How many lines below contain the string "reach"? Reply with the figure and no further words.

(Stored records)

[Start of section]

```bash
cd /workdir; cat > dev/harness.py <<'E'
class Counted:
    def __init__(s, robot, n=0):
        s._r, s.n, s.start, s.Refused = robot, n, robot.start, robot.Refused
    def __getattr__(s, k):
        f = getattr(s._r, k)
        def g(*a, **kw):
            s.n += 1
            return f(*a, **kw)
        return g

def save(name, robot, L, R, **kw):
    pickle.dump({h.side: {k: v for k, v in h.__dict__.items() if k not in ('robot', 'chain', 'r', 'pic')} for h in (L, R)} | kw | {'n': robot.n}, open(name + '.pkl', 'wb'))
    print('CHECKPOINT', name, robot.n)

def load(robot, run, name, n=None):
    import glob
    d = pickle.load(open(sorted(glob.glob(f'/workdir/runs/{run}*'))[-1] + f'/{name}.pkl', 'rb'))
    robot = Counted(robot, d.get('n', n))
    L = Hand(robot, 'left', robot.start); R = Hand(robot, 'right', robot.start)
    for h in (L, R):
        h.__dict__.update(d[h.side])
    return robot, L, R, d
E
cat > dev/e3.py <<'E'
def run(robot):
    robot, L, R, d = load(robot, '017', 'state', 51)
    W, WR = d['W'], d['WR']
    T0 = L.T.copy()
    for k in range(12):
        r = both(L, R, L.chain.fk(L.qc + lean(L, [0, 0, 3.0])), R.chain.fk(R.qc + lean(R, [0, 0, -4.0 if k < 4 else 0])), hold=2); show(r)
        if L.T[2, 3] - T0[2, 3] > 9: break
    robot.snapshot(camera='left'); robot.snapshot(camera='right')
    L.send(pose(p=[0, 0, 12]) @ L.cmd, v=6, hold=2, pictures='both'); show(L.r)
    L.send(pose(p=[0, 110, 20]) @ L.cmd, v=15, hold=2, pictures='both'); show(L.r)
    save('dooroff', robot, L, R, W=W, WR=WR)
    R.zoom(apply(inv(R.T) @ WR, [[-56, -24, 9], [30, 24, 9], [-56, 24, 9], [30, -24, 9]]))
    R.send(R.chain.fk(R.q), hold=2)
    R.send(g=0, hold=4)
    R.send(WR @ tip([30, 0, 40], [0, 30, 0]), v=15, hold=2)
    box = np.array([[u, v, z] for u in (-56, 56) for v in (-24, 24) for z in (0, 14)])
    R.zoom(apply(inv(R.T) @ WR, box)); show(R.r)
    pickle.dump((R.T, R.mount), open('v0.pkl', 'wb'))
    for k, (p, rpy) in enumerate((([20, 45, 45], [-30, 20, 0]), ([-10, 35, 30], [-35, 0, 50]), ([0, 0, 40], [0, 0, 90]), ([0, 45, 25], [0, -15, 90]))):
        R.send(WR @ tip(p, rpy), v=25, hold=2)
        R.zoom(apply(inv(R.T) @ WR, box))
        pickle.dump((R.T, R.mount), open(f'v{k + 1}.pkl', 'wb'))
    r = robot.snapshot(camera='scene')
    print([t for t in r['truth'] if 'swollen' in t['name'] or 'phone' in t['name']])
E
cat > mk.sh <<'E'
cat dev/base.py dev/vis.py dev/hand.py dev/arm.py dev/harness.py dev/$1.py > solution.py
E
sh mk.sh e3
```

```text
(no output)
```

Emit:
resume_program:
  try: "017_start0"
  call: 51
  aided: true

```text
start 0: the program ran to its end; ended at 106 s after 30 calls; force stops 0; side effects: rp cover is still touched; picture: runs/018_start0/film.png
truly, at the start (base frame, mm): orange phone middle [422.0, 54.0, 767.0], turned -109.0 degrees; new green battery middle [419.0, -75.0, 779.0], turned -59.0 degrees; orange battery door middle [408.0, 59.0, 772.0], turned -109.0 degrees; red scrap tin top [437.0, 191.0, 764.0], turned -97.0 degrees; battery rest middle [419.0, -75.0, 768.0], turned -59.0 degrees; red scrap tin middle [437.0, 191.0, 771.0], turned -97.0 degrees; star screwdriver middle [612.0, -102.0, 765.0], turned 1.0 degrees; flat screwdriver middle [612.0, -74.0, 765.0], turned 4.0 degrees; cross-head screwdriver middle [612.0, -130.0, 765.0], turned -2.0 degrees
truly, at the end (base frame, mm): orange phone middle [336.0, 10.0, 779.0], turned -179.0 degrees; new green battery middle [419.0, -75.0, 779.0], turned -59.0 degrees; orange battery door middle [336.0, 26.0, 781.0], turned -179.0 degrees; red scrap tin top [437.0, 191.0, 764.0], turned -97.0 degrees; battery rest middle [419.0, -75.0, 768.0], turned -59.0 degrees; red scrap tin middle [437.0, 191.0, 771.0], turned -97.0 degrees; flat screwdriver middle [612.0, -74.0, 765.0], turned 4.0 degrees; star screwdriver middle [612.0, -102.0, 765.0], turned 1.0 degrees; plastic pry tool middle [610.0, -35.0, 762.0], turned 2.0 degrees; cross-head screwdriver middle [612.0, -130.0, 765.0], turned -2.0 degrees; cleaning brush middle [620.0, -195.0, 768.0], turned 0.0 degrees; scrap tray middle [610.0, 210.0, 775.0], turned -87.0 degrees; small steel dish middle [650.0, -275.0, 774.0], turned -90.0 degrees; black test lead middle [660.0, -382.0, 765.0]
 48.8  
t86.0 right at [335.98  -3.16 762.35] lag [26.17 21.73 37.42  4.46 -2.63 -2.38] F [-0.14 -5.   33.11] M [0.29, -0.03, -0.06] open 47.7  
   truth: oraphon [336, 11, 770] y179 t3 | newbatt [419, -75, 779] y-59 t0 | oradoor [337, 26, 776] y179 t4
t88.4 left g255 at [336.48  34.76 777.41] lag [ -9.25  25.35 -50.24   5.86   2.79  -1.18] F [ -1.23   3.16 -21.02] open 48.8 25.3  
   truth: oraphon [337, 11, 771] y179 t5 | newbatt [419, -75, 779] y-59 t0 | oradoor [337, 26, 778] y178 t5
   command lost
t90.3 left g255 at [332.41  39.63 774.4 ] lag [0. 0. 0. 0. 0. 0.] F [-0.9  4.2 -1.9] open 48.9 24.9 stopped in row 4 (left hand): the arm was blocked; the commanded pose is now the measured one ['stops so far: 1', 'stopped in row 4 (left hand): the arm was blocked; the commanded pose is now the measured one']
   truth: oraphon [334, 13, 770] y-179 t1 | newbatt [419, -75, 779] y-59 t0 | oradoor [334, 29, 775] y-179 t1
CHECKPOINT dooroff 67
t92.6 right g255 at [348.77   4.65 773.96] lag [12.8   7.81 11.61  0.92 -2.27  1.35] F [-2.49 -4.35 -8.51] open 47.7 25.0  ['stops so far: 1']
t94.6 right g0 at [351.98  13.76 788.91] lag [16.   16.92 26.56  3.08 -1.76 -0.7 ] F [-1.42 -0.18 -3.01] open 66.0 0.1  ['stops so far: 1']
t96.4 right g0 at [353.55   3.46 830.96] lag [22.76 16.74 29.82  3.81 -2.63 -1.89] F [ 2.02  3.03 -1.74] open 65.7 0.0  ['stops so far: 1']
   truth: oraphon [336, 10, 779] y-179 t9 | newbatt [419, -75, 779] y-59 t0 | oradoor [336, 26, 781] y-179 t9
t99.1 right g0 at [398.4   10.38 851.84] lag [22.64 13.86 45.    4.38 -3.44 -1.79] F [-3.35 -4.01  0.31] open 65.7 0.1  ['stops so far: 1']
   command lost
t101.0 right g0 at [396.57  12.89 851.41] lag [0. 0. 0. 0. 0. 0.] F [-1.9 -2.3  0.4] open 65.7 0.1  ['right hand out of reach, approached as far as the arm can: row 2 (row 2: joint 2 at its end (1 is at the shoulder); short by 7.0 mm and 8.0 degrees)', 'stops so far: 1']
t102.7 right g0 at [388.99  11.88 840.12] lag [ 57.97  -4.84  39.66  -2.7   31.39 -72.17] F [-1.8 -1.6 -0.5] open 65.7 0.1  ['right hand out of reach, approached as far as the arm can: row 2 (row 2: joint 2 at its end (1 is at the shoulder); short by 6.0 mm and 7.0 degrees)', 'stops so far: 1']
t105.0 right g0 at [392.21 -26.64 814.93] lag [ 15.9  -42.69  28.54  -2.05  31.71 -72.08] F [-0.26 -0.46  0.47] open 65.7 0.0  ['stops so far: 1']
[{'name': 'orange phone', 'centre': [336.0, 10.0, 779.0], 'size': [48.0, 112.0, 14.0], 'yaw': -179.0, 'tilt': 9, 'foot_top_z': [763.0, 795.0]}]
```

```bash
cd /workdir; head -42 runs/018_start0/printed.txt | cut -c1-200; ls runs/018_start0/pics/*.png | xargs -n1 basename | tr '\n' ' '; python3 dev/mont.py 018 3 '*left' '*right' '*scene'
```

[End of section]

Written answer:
2